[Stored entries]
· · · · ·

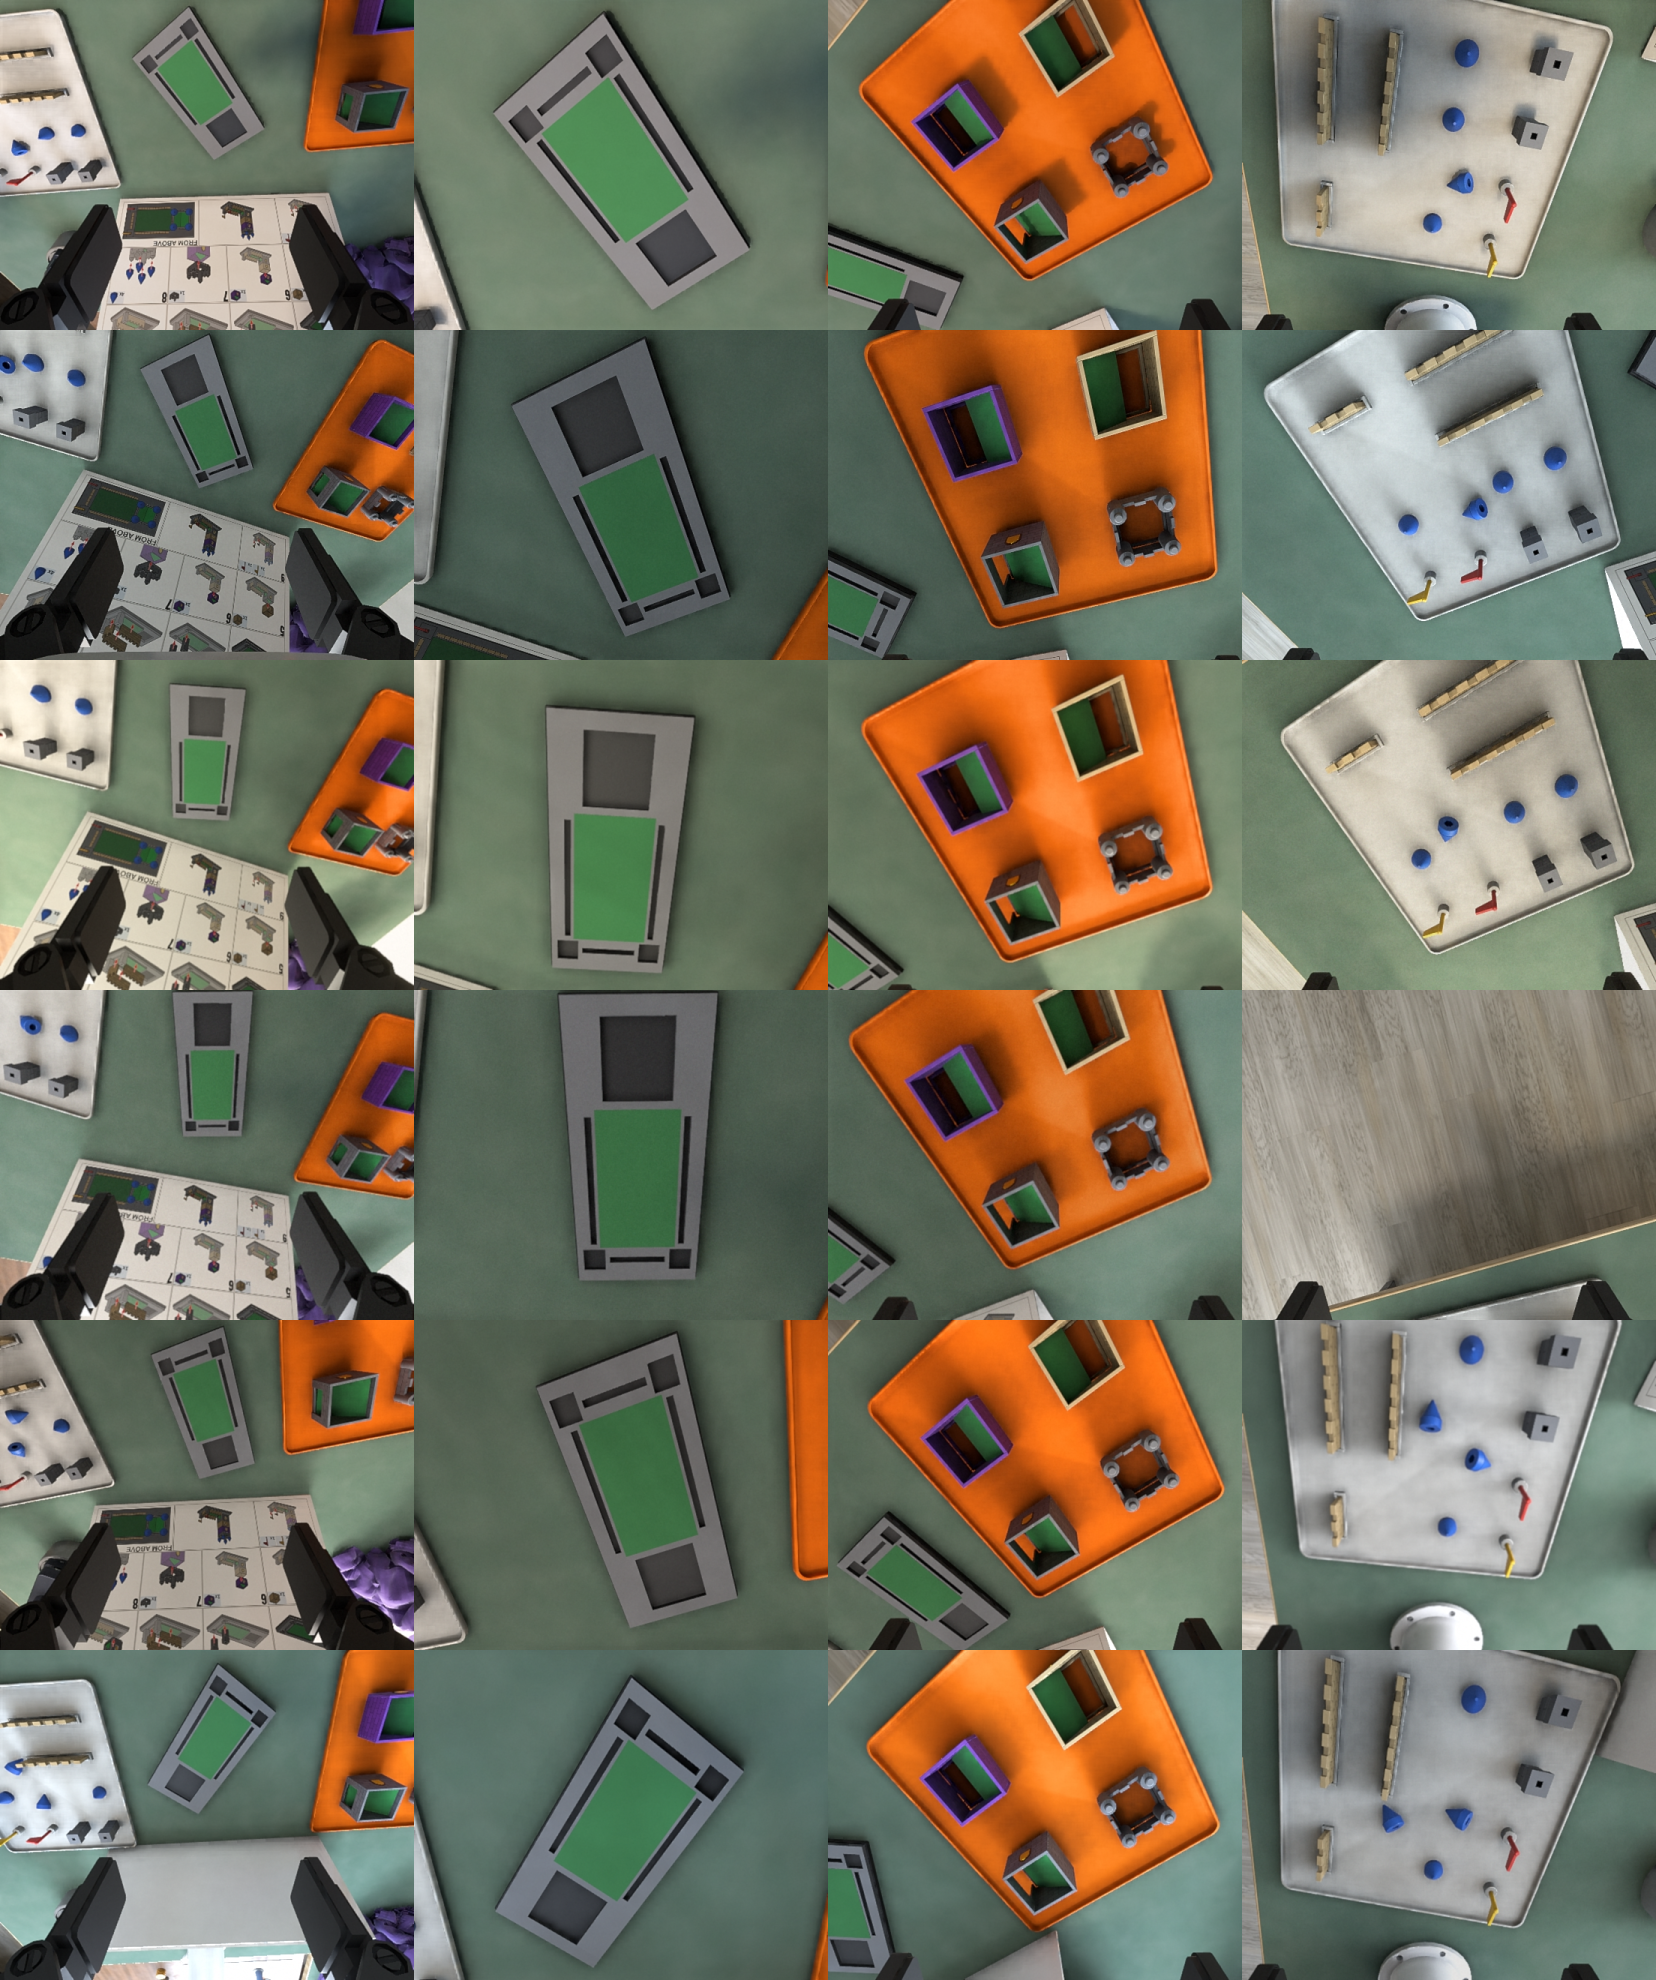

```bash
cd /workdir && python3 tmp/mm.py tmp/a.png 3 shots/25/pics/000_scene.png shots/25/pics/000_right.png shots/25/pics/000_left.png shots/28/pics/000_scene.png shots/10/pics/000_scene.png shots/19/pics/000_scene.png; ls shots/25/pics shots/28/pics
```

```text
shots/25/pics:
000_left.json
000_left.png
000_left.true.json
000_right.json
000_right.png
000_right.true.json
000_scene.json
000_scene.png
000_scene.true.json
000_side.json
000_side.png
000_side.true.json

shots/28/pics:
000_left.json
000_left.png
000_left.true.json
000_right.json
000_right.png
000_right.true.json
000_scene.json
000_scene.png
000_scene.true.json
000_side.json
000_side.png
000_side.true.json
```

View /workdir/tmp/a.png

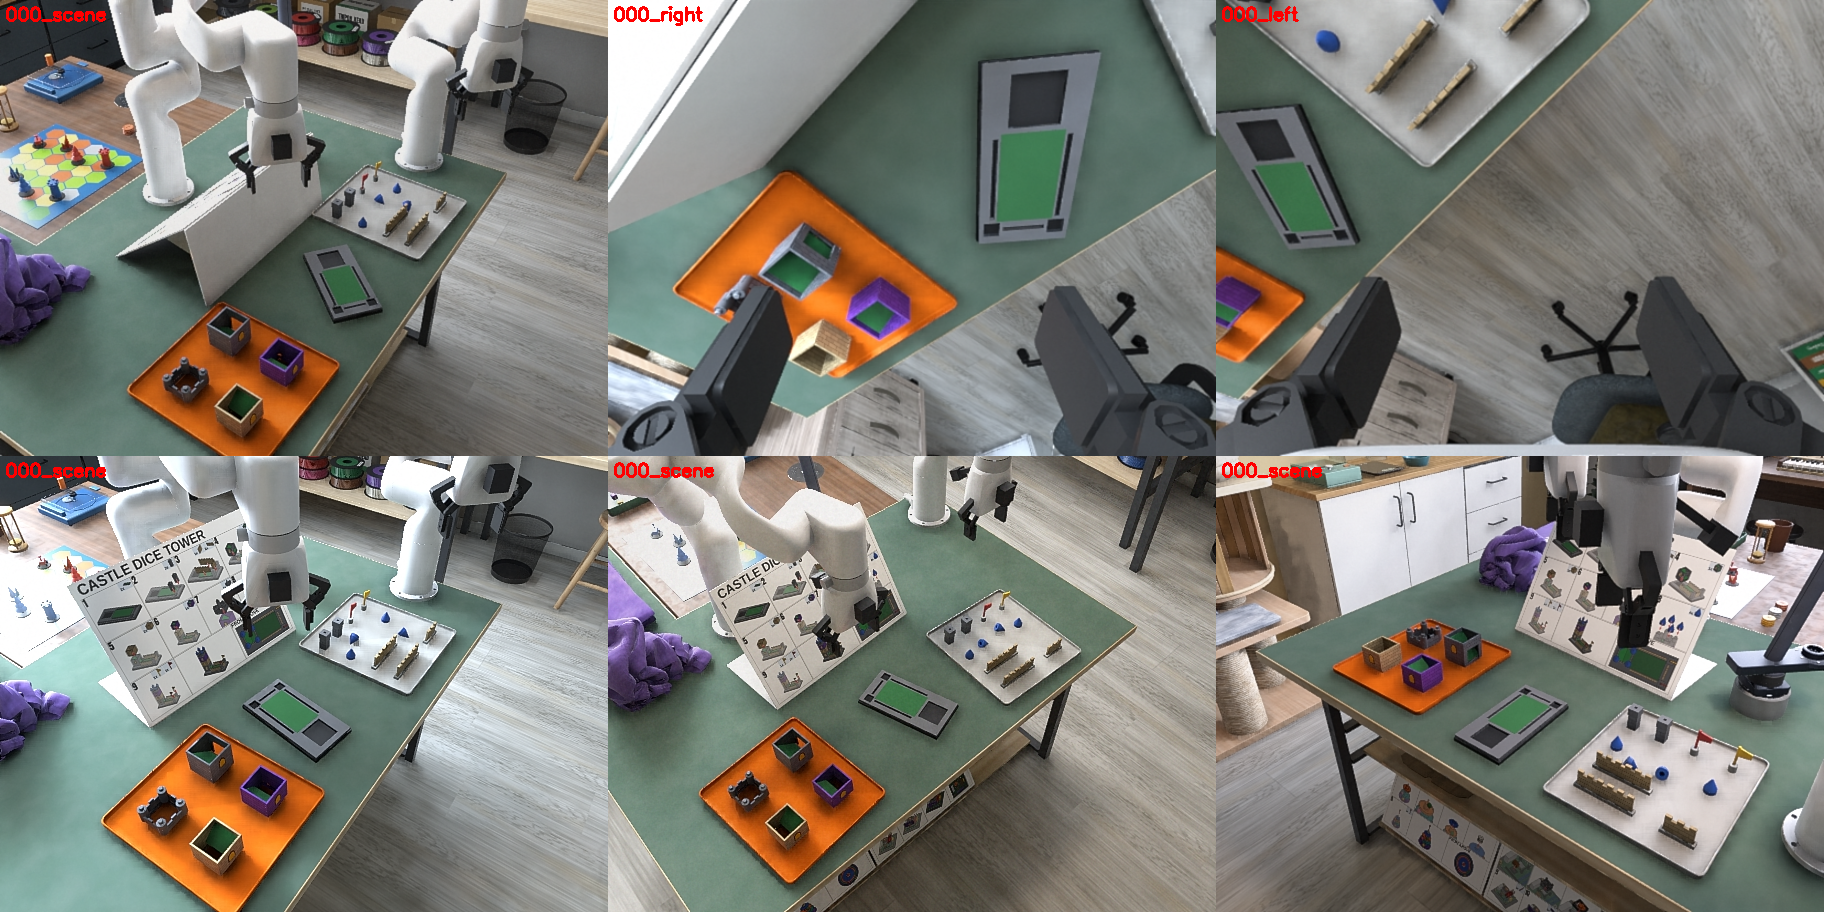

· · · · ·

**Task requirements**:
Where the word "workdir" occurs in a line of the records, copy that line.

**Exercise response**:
cd /workdir && python3 tmp/mm.py tmp/a.png 3 shots/25/pics/000_scene.png shots/25/pics/000_right.png shots/25/pics/000_left.png shots/28/pics/000_scene.png shots/10/pics/000_scene.png shots/19/pics/000_scene.png; ls shots/25/pics shots/28/pics
View /workdir/tmp/a.png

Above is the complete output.